Making sexual health consultation in Mozambique more patient-centric

How might we redesign and improve the counselling experience for adolescent girls to create greater awareness about sexually transmitted infections in an HIV-ravaged area of Mozambique? This important question was at the heart of a project carried out by ThinkPlace for Population Services International that has been recognised with a major design award from New York based Core77. The project – “Not only informed. Confident” – won a Notable Award from the design magazine.
The My Choice booklet provided information in a highly visual, easy-to-consume format

THE CHALLENGE

Situated in Southwest Mozambique, Gaza Province is known for two things: extensive cereal and rice cultivation, and its high HIV prevalence.  
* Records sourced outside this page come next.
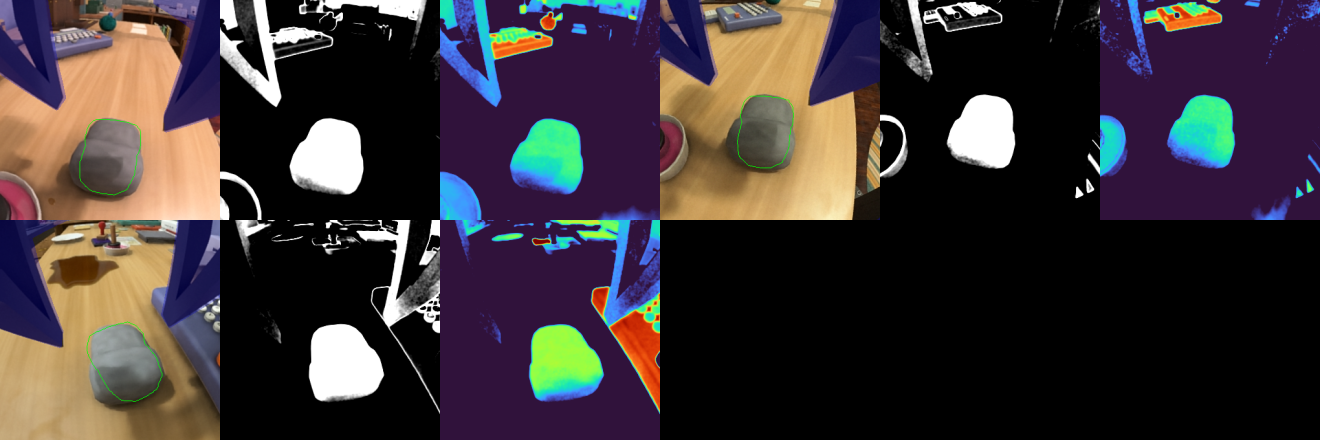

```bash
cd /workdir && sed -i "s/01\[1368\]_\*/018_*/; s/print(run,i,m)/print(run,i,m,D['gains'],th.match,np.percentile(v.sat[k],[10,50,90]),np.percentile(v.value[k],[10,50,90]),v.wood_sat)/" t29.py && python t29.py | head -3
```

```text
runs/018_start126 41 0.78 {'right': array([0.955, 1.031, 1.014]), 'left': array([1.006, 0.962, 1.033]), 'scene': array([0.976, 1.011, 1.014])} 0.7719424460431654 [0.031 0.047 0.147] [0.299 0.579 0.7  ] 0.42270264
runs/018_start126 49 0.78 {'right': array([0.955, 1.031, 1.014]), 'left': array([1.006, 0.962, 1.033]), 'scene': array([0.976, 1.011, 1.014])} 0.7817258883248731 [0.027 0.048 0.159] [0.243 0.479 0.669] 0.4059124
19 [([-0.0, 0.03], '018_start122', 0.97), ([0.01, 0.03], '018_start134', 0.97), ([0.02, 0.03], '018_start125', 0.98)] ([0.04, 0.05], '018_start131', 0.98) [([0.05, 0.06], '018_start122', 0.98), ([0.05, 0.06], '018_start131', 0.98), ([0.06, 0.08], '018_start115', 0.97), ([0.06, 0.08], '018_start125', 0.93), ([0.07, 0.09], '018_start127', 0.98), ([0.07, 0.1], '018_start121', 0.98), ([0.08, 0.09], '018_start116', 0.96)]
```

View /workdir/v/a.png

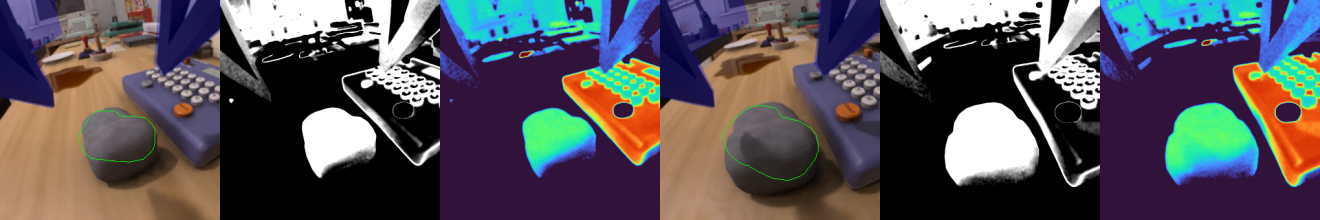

Around one quarter of the adult population is HIV-positive. Among adolescents, Gaza also sees high rates of unplanned and early pregnancy.  

Public and private clinics provide family planning services for adolescents, however, these services are often not perceived as desirable or useful. Due to previous de-stigmatisation campaigns focused on HIV, many people in Gaza proclaim: "Malaria can kill you. HIV won't." Many perceive the risk of contracting HIV as plausible for others but not for them.  

Adolescents sometimes conflate products which prevent HIV with those that prevent conception, or relate the risk of contracting HIV to the risk of getting pregnant. Condom use is rarely prioritized, especially when it comes to married young women.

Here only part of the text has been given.